Elle s’est levée et est allée voir le vétérinaire, docteur Wang. J’ai expliqué la situation du mieux que je le pouvais, mais l’air enjoué de Sylvain n’aidait pas ma cause. Le docteur Wang m’a dit qu’il était courant que les bébés chiens mangent des trucs bizarres et, qu’en général, leur système digestif est assez fort pour faire passer tout cela sans problème. Bref, il m’a dit d’attendre que Sylvain fasse caca. Il ne m’a rien chargé pour la consultation, c’était gentil de sa part.

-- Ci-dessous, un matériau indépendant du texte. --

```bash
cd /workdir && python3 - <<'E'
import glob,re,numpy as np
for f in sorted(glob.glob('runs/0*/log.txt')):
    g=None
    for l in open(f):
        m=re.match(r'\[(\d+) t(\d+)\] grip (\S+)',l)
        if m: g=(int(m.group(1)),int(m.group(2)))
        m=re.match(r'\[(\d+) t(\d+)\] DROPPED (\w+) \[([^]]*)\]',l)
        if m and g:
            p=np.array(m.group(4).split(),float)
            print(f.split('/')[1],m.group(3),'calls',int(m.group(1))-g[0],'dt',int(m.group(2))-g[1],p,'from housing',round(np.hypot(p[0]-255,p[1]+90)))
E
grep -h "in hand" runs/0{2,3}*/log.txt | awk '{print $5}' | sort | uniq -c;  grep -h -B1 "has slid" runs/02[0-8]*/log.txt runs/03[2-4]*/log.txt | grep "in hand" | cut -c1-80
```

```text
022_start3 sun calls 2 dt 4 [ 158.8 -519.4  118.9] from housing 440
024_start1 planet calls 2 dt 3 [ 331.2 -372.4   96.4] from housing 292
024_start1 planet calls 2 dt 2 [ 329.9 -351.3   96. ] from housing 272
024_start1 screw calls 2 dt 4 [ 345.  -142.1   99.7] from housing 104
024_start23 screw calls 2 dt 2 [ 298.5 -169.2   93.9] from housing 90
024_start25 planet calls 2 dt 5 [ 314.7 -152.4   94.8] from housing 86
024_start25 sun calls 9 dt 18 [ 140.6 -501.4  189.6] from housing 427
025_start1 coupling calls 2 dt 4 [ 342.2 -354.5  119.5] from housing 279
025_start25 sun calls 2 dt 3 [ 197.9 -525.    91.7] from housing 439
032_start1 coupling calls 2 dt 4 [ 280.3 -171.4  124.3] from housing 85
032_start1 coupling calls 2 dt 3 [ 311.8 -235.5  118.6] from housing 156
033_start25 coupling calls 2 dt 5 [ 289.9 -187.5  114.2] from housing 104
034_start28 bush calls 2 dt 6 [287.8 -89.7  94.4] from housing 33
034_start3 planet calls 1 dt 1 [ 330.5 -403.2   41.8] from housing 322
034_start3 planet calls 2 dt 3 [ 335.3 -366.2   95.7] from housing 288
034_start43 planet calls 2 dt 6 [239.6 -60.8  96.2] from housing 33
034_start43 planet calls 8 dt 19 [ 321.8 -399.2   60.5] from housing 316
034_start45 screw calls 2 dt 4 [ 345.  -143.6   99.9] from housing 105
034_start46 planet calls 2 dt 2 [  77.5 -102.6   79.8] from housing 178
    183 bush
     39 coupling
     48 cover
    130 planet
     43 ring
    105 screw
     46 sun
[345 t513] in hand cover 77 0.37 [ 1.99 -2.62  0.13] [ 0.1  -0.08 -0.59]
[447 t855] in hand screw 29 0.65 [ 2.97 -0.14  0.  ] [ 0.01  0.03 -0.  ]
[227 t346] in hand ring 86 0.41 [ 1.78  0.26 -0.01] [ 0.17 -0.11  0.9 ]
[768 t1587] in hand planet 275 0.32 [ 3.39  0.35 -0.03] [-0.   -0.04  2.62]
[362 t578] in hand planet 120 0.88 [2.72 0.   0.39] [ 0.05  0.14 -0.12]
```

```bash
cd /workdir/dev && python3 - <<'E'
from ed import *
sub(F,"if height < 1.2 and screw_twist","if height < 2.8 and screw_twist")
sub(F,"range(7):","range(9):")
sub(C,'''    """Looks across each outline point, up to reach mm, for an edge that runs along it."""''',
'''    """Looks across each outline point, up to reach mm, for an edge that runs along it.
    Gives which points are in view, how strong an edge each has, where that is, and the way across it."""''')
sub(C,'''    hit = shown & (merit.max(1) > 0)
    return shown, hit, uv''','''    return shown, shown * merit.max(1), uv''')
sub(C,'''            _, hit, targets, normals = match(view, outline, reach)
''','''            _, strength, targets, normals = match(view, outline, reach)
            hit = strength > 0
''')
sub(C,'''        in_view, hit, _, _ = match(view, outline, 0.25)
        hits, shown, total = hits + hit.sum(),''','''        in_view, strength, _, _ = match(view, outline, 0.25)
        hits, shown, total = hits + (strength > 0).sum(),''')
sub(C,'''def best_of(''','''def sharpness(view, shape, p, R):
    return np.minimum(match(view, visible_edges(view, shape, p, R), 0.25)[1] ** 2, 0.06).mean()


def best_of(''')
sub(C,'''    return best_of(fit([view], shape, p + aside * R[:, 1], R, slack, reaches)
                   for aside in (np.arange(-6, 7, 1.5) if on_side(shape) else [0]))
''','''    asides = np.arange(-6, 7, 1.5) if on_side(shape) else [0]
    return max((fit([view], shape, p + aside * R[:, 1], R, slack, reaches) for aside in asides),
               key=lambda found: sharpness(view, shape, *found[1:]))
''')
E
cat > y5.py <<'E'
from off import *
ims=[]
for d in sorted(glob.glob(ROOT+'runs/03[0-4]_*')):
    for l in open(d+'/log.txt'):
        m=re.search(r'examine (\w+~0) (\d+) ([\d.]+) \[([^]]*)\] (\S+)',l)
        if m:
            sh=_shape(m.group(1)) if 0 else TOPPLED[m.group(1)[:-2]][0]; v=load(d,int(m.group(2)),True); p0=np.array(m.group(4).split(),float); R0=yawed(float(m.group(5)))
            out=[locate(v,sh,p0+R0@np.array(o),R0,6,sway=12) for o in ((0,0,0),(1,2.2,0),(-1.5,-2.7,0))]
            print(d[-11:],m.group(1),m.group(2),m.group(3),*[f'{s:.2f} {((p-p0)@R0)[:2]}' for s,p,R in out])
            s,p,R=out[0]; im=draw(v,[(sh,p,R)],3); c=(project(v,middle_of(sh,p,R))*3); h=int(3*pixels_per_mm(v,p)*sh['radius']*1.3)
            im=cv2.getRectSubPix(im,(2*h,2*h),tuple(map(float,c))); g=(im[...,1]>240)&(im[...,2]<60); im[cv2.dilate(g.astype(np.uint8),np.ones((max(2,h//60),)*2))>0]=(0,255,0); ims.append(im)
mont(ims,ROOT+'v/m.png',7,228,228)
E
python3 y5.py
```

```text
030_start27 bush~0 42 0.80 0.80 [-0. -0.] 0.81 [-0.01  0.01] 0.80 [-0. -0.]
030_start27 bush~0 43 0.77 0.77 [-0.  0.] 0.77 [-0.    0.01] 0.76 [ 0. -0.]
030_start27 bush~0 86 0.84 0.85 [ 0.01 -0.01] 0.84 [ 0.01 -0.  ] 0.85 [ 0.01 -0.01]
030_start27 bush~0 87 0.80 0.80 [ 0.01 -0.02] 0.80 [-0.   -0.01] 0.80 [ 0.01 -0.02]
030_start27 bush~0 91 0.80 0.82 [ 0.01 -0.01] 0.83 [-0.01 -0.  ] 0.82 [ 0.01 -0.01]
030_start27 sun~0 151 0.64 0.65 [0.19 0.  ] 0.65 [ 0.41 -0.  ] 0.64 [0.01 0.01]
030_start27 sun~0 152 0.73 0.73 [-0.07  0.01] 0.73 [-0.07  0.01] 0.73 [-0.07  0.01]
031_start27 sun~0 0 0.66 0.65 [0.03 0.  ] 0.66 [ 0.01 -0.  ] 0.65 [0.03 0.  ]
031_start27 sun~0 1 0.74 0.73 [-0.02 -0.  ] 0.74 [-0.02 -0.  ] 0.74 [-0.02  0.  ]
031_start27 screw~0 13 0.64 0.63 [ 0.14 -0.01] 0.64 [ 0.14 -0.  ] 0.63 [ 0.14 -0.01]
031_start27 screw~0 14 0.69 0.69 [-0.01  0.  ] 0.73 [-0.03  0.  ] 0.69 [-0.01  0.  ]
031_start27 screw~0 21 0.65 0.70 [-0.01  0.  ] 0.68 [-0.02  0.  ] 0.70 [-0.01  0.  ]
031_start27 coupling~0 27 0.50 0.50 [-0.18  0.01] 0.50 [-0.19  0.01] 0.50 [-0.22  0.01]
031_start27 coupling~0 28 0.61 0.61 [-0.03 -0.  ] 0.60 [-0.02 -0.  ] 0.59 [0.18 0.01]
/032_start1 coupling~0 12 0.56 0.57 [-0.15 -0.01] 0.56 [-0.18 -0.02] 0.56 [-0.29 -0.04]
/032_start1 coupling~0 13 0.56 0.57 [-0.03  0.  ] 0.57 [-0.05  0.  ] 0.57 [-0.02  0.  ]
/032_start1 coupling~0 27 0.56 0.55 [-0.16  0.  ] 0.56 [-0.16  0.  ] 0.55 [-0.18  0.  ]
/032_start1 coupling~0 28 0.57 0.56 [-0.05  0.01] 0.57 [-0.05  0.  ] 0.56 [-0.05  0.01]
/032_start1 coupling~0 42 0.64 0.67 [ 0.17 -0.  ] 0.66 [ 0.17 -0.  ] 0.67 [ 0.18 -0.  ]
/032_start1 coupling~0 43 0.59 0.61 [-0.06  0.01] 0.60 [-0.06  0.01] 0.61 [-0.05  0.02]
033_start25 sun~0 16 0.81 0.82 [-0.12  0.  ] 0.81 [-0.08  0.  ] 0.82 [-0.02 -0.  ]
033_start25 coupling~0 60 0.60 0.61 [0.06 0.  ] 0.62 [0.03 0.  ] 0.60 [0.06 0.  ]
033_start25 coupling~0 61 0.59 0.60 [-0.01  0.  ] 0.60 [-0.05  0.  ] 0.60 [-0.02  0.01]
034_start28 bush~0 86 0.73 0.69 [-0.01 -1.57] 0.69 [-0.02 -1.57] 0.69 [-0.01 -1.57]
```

Revenu à la maison, j’essayais de garder un oeil sur Sylvain, au cas où quelque chose de grave se passait. Puis, il s’est mis à se traîner les fesses par terre. Je l’ai emmené dans la cour et je l’ai assisté dans sa triste besogne. Un petit bout de racine sortait de sous sa queue. J’ai enfilé des gants de vaisselle et j’ai tiré gentiment. Sylvain pleurait un peu. Il tremblait, aussi. Ça a pris presque dix minutes pour évacuer l’arbuste. Étonnement, il était en un seul morceau. À mesure qu’il sortait, ses branches se dépliaient comme on déplie les branches d’un sapin de Noël artificiel qu’on sort du placard.
Depuis ce temps, Sylvain ne mange plus d’arbustes. Du gazon, tout au plus.